School materials emblazoned with the Shell logo are shaping how children as young as 10 learn about climate change.
A popular museum is under growing pressure to cut ties with fossil giant Shell after being accused of misleading children about the climate crisis.
An investigation by climate advocacy group Comms Declare found that Queensland Museum in Australia has accepted more than $10.25 million AUD (around €5.84 million) from Shell’s QGC gas business since 2015.
In a new report, researchers say this has given the oil and gas company “potential influence” over curriculum-aligned programs and “widespread exposure” in education materials used by school children.
Despite the museum insisting it has “full independence”, Comms Declare found Shell-branded school materials delivered under the Museum’s authority had “systematic omissions and distortions” which downplay fossil fuels’ role in climate change.
What the Shell-funded materials don’t teach children
The report analyses multiple booklets issued to children under Queensland Museum’s Future Makers program, to check for any bias.
It found that fossil fuels were not cited as the primary driver of global warming andocean acidification – despite overwhelming scientific consensus suggesting otherwise.
The UN describes burning coal, oil and gas as the “largest contributor” toclimate change, accounting for around 68 per cent of global greenhouse gas emissions and almost 90 per cent of all carbon dioxide emissions. Ocean acidification is mainly caused by CO2 in the atmosphere dissolving into the ocean, lowering the water’s pH.
However, in the resource ‘Introduction to Ocean Acidification’, students were actually asked to focus on designing their own carbon capture and storage (CCS) technology rather than discussing coal, oil and gas combustion.

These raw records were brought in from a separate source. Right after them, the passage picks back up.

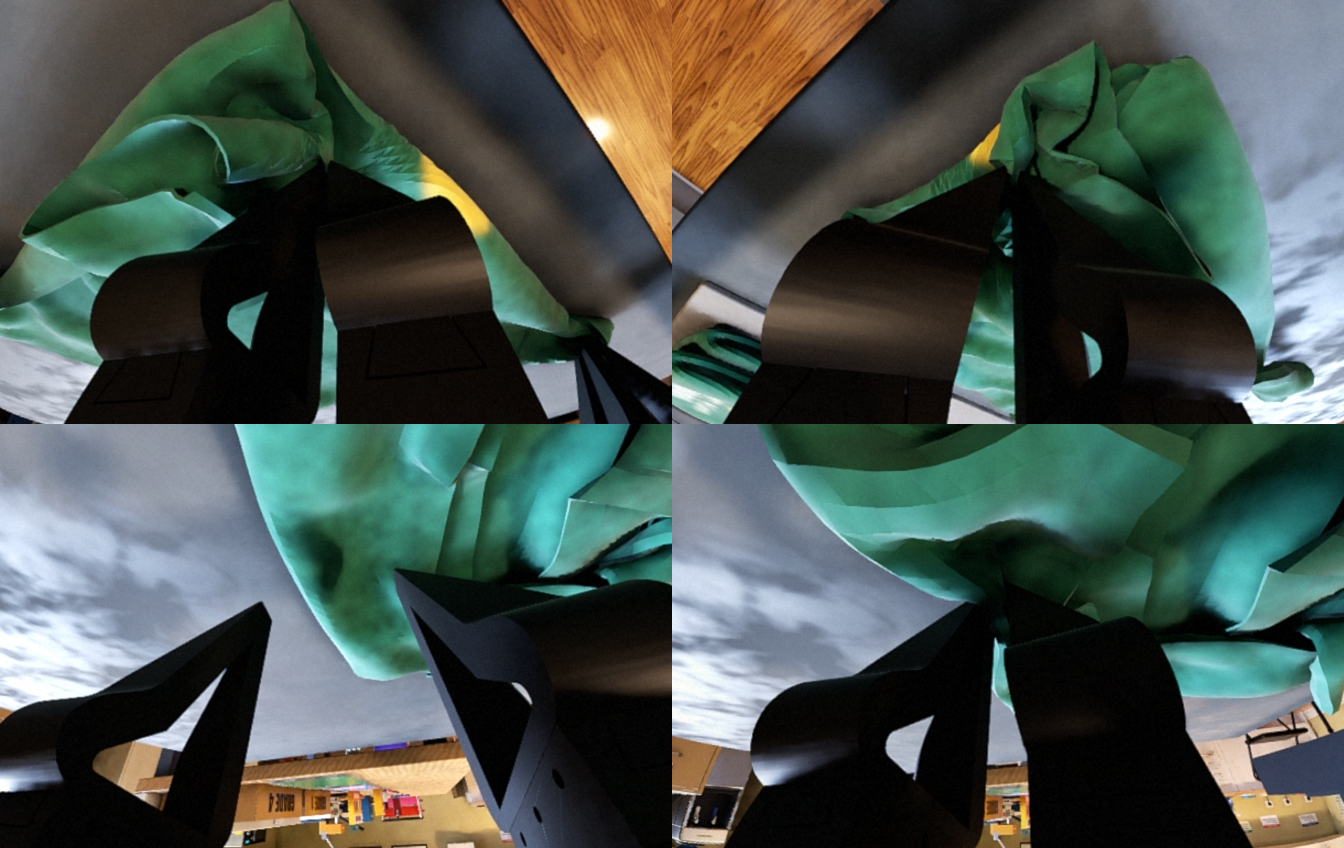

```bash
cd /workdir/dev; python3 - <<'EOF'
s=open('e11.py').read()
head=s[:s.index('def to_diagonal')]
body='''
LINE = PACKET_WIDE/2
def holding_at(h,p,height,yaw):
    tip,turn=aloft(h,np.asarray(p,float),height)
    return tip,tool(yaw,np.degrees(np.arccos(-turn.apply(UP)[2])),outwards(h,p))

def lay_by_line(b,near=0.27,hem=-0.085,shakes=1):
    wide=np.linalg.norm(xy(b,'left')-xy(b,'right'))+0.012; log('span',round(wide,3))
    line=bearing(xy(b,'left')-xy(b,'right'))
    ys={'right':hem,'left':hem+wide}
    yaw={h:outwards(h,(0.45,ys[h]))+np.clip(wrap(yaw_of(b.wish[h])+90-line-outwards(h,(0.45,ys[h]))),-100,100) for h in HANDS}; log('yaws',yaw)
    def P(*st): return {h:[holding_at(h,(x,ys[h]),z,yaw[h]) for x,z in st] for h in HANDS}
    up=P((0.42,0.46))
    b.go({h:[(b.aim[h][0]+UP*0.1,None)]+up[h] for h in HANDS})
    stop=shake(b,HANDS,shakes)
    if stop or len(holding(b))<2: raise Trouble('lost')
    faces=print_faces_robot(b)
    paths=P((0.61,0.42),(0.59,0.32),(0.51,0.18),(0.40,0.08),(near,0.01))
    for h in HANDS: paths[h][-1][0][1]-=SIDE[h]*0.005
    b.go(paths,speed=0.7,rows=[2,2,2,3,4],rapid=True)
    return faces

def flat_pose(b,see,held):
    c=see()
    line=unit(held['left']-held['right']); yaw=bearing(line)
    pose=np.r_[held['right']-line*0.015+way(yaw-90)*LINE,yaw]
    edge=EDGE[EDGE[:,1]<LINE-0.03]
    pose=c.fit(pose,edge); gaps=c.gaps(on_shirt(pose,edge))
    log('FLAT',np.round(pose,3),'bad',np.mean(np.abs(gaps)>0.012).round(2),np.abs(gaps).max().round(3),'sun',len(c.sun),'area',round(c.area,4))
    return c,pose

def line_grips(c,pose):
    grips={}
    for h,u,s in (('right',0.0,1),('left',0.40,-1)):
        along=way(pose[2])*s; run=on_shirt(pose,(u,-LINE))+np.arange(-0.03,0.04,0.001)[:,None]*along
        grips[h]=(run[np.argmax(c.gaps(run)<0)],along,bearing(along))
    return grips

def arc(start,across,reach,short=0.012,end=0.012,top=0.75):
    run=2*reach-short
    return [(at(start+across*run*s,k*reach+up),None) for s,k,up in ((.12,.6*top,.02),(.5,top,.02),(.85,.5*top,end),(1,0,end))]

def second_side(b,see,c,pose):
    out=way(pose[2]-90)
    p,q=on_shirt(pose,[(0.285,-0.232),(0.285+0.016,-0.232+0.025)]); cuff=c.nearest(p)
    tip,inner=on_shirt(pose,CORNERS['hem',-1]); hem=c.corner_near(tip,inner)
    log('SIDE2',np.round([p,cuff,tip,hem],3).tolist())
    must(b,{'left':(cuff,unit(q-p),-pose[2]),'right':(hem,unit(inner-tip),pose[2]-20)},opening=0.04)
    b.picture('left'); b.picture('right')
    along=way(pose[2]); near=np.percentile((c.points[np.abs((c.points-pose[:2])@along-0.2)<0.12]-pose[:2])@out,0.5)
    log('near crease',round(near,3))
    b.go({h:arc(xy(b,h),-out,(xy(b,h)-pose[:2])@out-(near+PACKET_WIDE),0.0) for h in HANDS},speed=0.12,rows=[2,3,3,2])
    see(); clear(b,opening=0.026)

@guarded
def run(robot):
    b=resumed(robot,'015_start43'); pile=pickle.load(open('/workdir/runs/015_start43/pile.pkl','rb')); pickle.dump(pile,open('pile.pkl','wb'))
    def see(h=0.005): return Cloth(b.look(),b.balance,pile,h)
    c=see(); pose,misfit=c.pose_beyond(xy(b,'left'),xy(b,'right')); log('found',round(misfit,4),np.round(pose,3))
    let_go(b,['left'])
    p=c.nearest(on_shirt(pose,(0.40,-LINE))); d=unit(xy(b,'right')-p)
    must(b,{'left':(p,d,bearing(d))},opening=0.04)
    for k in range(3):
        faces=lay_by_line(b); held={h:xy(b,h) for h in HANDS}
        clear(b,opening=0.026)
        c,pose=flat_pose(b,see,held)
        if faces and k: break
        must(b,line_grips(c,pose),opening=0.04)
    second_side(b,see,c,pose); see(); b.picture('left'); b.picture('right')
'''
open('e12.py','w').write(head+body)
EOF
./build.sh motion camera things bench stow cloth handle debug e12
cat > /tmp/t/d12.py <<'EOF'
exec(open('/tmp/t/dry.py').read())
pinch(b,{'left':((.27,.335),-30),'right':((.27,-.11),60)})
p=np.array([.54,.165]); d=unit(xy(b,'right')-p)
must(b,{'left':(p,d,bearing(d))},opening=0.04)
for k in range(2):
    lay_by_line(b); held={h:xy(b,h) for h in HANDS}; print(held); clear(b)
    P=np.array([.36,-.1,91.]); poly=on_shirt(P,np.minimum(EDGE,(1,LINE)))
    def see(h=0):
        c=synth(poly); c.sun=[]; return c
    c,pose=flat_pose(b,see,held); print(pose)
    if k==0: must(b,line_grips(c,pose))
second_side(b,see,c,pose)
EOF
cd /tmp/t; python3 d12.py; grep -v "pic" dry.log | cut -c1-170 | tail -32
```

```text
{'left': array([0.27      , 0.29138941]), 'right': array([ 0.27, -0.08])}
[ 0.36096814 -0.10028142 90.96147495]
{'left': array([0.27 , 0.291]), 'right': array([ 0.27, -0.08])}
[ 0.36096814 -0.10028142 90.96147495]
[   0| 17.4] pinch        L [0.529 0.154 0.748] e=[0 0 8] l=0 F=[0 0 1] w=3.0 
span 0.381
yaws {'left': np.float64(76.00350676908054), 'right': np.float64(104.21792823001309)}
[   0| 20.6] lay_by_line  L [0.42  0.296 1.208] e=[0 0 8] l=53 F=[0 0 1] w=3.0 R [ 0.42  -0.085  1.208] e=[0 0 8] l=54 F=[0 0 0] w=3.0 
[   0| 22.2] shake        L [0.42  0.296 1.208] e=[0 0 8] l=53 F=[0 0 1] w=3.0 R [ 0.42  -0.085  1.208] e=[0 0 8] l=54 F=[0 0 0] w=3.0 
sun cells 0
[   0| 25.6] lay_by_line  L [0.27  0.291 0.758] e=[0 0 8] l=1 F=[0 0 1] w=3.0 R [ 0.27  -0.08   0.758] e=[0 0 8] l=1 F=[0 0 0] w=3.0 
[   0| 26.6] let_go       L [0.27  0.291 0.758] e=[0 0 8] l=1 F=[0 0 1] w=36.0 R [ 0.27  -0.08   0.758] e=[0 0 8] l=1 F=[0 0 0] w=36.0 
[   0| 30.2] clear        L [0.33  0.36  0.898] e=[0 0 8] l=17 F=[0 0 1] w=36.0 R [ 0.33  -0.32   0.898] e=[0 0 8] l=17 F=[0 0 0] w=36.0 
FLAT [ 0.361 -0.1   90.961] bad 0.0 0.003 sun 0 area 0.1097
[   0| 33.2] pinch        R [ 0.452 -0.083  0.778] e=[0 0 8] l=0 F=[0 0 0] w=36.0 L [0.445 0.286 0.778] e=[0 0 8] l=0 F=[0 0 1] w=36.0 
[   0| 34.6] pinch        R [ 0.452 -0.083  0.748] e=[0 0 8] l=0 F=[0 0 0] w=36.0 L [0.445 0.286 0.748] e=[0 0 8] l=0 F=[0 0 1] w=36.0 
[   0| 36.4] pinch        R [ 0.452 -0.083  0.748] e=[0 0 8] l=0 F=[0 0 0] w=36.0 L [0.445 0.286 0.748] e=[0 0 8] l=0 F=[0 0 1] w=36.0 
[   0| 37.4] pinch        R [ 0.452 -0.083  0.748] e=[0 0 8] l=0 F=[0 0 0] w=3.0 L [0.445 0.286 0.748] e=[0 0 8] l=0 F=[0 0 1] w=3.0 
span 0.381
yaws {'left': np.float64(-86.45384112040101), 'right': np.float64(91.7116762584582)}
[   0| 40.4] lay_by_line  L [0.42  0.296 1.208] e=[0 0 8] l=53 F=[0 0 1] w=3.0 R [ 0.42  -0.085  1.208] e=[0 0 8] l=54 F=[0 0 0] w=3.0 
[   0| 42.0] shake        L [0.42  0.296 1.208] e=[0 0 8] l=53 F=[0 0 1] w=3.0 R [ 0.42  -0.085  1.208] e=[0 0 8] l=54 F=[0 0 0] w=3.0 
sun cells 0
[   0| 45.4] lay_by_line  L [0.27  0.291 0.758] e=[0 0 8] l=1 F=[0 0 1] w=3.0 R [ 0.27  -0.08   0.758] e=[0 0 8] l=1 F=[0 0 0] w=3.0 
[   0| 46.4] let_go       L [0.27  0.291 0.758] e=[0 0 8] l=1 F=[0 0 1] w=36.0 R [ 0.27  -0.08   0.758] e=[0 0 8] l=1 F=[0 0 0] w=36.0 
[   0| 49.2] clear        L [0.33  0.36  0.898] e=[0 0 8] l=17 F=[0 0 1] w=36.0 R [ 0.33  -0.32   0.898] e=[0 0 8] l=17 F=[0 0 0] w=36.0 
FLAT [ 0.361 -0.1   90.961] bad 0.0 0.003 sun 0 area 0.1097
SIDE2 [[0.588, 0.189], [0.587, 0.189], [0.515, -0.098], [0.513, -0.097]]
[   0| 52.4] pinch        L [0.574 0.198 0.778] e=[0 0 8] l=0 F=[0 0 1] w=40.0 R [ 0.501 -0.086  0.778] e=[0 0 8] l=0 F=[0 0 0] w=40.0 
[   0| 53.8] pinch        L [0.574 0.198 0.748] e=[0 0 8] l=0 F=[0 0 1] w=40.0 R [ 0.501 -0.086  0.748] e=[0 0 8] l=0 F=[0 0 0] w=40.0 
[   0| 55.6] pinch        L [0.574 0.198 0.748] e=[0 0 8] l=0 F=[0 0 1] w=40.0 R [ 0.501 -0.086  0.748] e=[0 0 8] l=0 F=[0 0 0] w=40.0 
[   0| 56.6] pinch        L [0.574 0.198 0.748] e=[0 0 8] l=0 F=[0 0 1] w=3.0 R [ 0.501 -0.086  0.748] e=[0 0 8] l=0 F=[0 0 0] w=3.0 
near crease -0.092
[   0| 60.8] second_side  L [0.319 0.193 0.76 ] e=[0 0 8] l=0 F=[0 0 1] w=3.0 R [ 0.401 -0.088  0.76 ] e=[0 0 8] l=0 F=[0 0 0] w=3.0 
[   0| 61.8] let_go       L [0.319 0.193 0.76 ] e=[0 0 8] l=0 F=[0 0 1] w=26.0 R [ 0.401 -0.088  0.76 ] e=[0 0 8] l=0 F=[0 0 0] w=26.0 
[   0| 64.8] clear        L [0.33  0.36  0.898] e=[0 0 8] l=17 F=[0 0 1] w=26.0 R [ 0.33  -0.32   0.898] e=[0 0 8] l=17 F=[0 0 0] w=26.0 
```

“By removing fossil fuels from the casual chain and highlighting CCS as a ‘solution’, the resource reframes a fossil-fuel-driven crisis as a neutral scientific challenge,” the report states. “It effectively provides corporate greenwashing in the guise of STEM learning.”
In the resource ‘States of Matter: Our Warming World’, researchers found no link between global warming and fossil fuels – with the phrase only being used once in a teacher note, and not as part of any core learning outcome.
The report also argues that Shell "shifts responsibility” from systemic causes to individual behaviour or invention, minimising corporate and policy accountability.
Should Queensland Museum’s resources be axed?
Comms Declare’s founder Belinda Noble says the findings raise “urgent concerns” for Queensland parents that their children are being taught “biased, half-truths” about climate change and the energy future.
“This is climate obstruction dressed up as education,” Noble adds. “We wouldn’t let Big Tobacco sponsor teaching materials. Fossil fuel companies shouldn’t shape how kids learn about the climate.”
Queensland Conservation Council campaigner Charlie Cox argues most Queensland families would be “alarmed” to see how “heavy-handed and misleading” Shell’s influence has been on the state museum for the last decade.
“These fossil fuel-funded materials leave our kids without the scientific foundations they need to navigate the world they’re inheriting,” she says. “Science should inform politics, not the other way around.”
Cox, along with Comms Declare and other environmentalists, is now calling on Queensland Museum to end its long-standing partnership with Shell.
However, Queensland Museum argues its sponsorship is designed to foster “critical thinking, evidence-based learning and engagement with Queensland’s natural history” and is structured without influencing scientific content.
Euronews Green has contacted Shell Australia and Queensland Museum for comment. This article will be updated if we receive a response.